Location: Zoom (Virtual)

Visit our website to register and for more information

Register today to attend our AGM!

Attendance is FREE for BCFPA Members who renewed for 2021 and for members from 2020!

Register here:

Event schedule and speaker bio: click here

We highly encourage you to register, come and participate at our AGM. We will have one student speaker, opportunities to network and catch up with your fellow BCFPA colleagues through a fun and interactive virtual networking activity, and listen to your BCFPA board members as they go through the 2020 AGM Report.

We will also be announcing the 2020 BCFPA Scholarship Award recipients.

We are accepting nominations to run in our 2021 Executive Board. If you are interested in volunteering, please talk to us in person or send us an email! We are always looking for volunteers!

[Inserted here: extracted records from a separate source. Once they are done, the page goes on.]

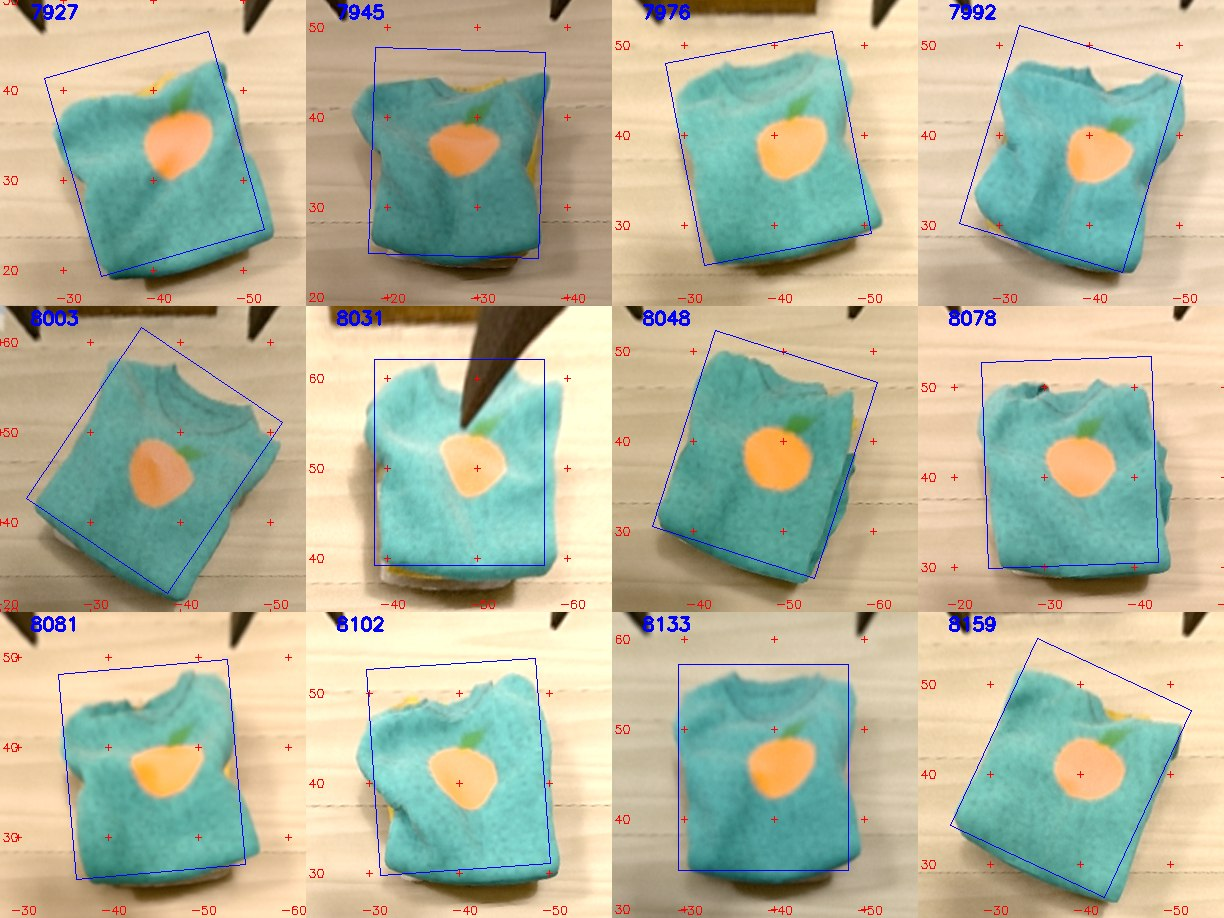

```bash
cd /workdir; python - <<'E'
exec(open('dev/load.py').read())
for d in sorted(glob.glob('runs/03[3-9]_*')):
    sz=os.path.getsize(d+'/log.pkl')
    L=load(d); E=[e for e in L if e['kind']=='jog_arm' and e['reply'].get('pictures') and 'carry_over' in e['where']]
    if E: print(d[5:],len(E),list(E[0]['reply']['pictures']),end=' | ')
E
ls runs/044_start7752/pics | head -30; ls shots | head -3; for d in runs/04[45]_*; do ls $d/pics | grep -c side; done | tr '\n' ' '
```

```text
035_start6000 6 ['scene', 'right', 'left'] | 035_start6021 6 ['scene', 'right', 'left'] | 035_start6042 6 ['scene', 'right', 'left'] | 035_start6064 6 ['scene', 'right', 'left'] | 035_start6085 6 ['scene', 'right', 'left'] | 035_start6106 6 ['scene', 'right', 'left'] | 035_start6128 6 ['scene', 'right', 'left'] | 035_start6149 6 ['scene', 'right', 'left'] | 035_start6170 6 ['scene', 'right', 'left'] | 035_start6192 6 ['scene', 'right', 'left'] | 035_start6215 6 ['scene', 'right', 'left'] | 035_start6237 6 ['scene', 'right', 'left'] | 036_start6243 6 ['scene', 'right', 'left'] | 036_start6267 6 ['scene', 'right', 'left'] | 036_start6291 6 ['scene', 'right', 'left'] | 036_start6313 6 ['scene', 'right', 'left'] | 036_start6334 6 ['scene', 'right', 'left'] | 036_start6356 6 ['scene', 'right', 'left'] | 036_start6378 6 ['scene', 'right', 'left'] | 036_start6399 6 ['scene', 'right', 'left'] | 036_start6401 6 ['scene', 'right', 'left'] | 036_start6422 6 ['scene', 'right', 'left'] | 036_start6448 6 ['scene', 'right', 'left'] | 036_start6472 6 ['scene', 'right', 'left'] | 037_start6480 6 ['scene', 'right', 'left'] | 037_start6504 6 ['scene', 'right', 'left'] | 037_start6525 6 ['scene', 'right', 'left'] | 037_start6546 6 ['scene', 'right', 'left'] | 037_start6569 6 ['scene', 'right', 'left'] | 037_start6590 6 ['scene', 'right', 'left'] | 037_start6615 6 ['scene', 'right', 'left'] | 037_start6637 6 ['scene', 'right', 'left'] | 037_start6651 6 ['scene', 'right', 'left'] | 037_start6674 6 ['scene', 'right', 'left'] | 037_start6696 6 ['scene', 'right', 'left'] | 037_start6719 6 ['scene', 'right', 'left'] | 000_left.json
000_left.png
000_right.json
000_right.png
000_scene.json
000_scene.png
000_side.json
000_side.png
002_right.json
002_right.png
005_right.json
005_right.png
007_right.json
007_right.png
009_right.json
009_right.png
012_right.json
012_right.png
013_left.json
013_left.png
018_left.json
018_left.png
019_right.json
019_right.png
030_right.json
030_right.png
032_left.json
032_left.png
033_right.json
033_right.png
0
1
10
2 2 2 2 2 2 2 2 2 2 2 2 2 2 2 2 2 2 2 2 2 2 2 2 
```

4:30-4:45 PM Welcome Remarks, AGM Business & Scholarship Award Announcement
4:45-5:15 PM Virtual Networking Activity
5:20-5:50 PM Speaker: Tom Brenner, UBC PhD Candidate, on "Formulating a broad-spectrum bacteriophage cocktail against pervasive poultry-associated Salmonella enterica serovars"
5:50-6:00 PM Closing Remarks

Thomas Brenner
PhD Candidate, Food Science, Faculty of Land and Food Systems, University of British Columbia

Tom previously did his Bachelor of Science (BSc) with a minor in chemistry and Master's of Science (MSc) Integrative Biology at Wilfrid Laurier University in Waterloo, Ontario. After his Master's degree, he was employed as Project Manager/Research Associate under the Canadian Glycomics Network and Salmonella Syst-OMICS where he investigated novel treatments for oral pathogens in ‘The Red Complex’ and bacteriophages for disrupting Salmonella biofilms. Tom now investigates antimicrobial applications of bacteriophages in the poultry industry for his PhD research. His goal is to produce economically feasible and safe alternative antimicrobials for use in Canadian agriculture.

Topic: Formulating a broad-spectrum bacteriophage cocktail against pervasive poultry-associated Salmonella enterica serovars

Illness caused by Salmonella, known as salmonellosis, is primarily linked to the consumption of poultry products with annual fiscal losses in North America estimated in the billions of dollars. However, excessive antibiotic usage in agriculture has been linked to increased antimicrobial resistance to important human antibiotics which has resulted in complete and partial bans of antibiotics in livestock feed in Europe and North America, respectively. Bacteriophages are natural bacterial predators which have shown promise as alternative antimicrobials due to their safety, ubiquity, and target specificity. The purpose of my research has been to formulate a phage cocktail with antimicrobial efficacy across poultry-associated Salmonella isolates. A broad-spectrum cocktail containing three sewage phages has been successfully produced with high killing efficacy across all tested poultry-associated Salmonella isolates in vitro. This research may prove valuable in food industries where antibiotic treatments are being progressively limited as antimicrobial options.